Aquí hay algo que me inquieta más que la tecnología misma. El cobro nunca viene al principio. Primero llega la gratuidad, luego la facilidad, después la costumbre. Cuando ya no hay vuelta atrás, aparece el precio. A veces en plata, otras veces en privacidad o algo más difícil de explicar: la autonomía, criterio o silencio interior.
No creo que esto se vaya a detener., tampoco creo que haya que vivir negándolo todo o mirando el pasado con nostalgia. La estrategia no es huir ni desconectarse, sino entrar con cuidado, usar sin entregarse entero, aprovechar sin perder el juicio; observar, preguntar. Dudar cuando todo parece demasiado fácil, porque cuando alguien me dice que algo es gratis, ya no puedo escucharlo igual que antes. Aprendí que muchas veces, lo gratis se paga después y que cuando el precio no está claro, el producto suele ser uno mismo.
A estas alturas ya no estoy  para convencer a nadie. Escribo para dejar la pregunta abierta, a lo mejor no importe ahora y a muchos no les importe nunca; pero importará cuando ya no haya alternativa, importará cuando salir costará más que quedarse.
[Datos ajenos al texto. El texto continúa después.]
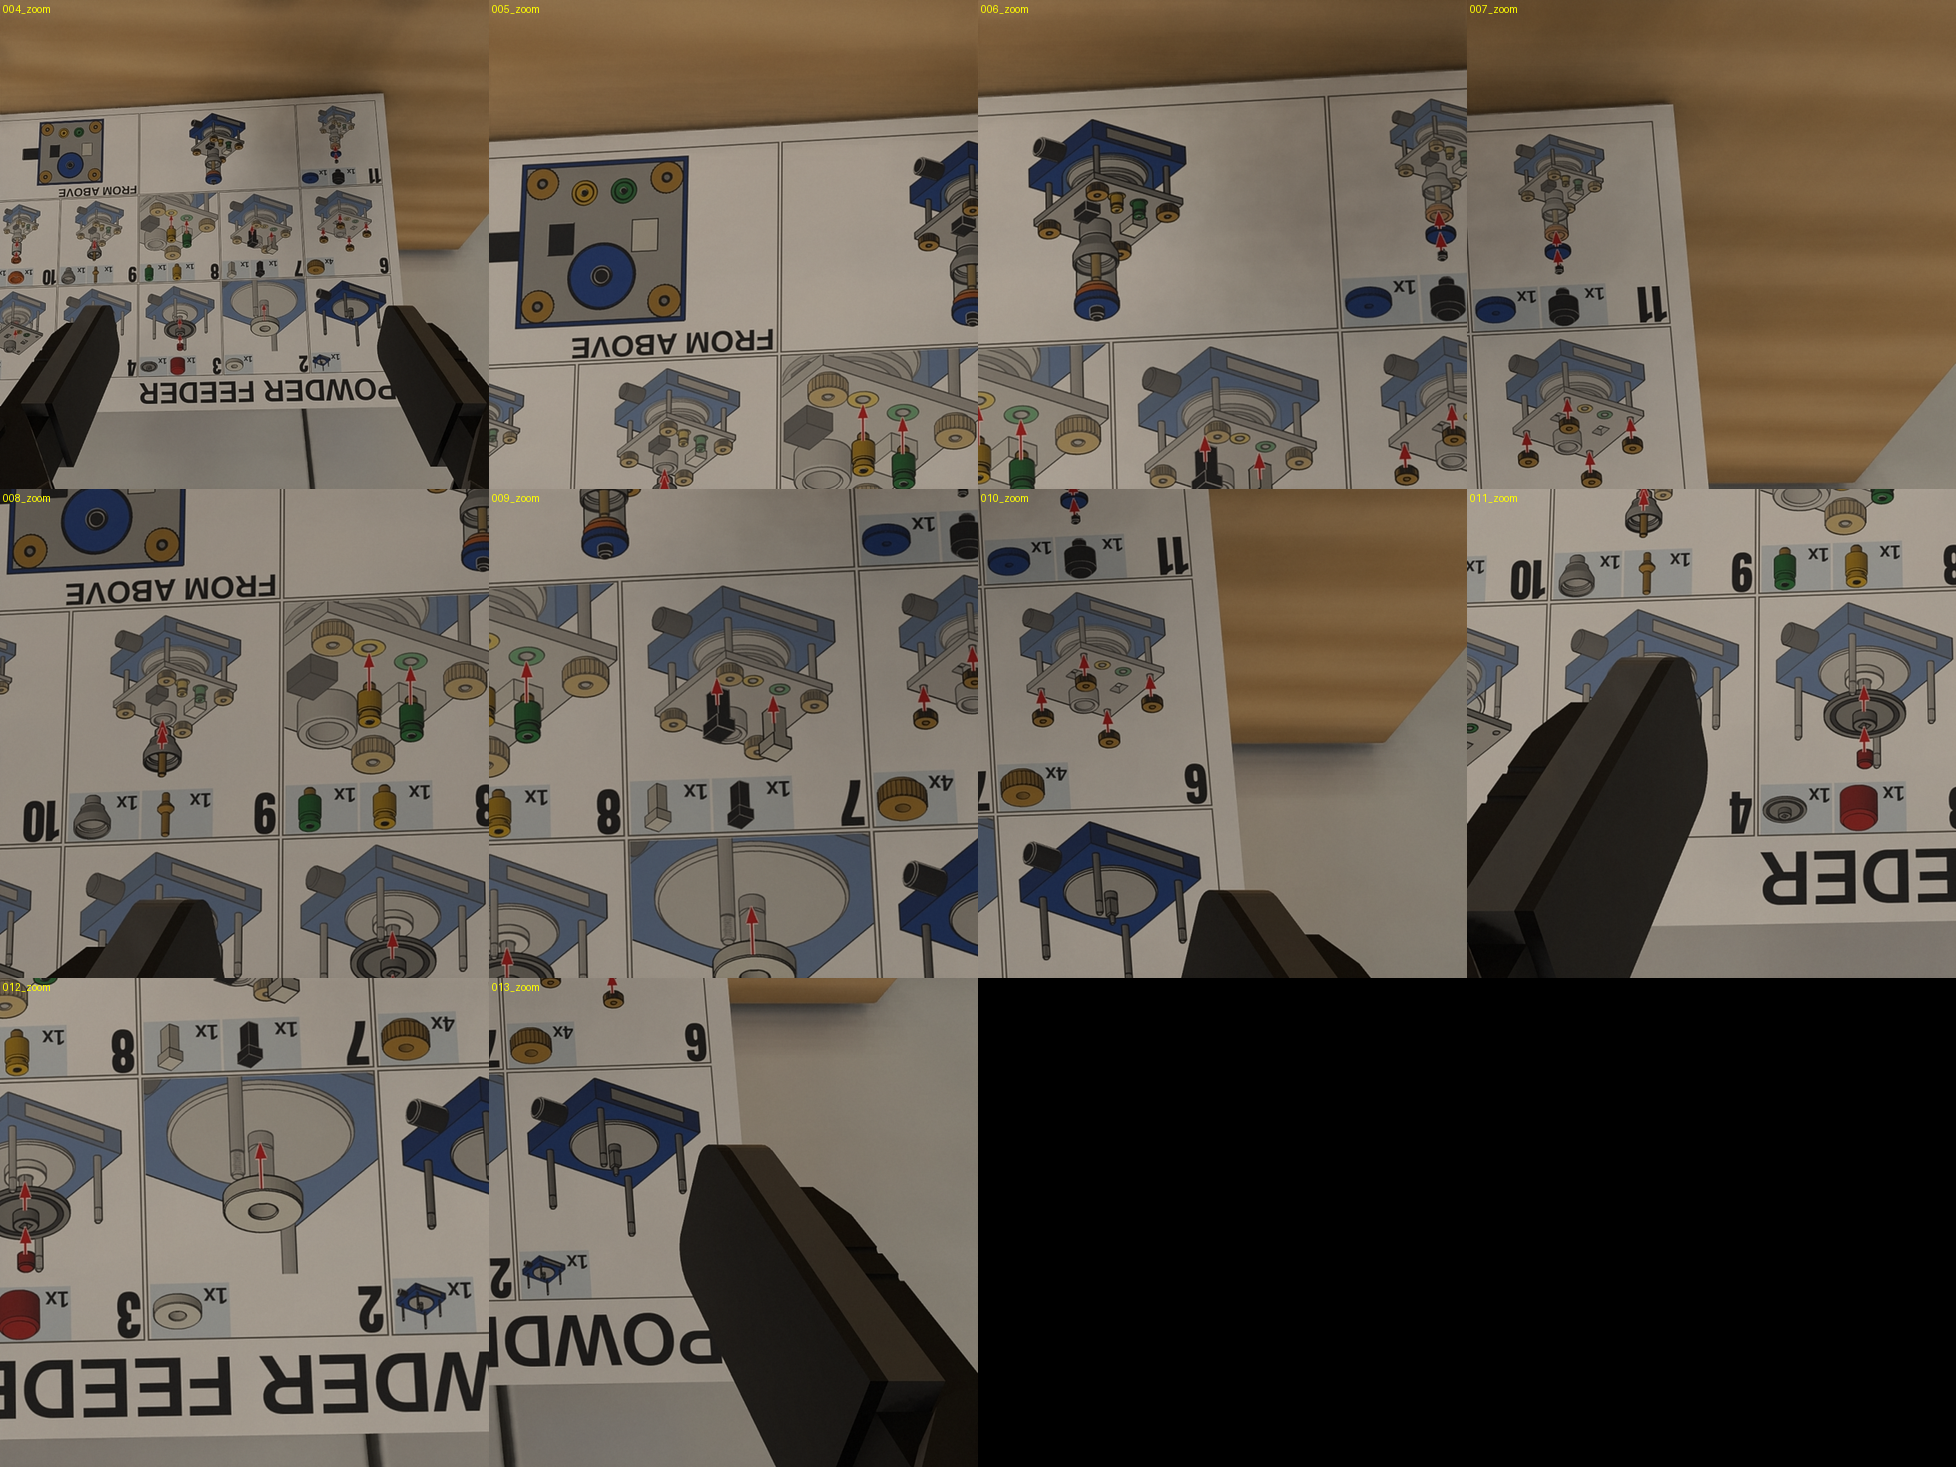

Las grandes granjas de servidores no pertenecen a la humanidad ni al progreso; tienen dueños: son grandes empresas tecnológicas, fondos de inversión y  en algunos casos, Estados que actúan como socios o facilitadores de infraestructuras pensadas para que la inteligencia artificial funcione a gran escala, de forma continua y rentable.
El beneficio existe: servicios más rápidos, tareas más fáciles, acceso inmediato a información. Eso no se puede negar. El problema es que ese beneficio no viene solo; viene acompañado de costos de alto consumo de energía y agua, ocupación de territorio, dependencia tecnológica y una recolección constante de datos sobre la vida cotidiana de las personas.
No buscan saber de nosotros por curiosidad. Los datos sirven para anticipar conductas, ordenar perfiles, tomar decisiones automáticas y hacer el mundo más predecible. Cuando la eficiencia se vuelve el valor principal, la libertad deja de perderse por prohibición y empieza a reducirse por diseño.
Las granjas de servidores no son dioses; pero sí son los nuevos templos del poder moderno. No se reza en ellos, se vive dentro de sus efectos.
La pregunta es: ¿cuánta libertad estamos dispuestos a entregar a cambio de que todo funcione sin esfuerzo?
No hay respuesta fácil; pero hacerse la pregunta, hoy ya es un acto de libertad.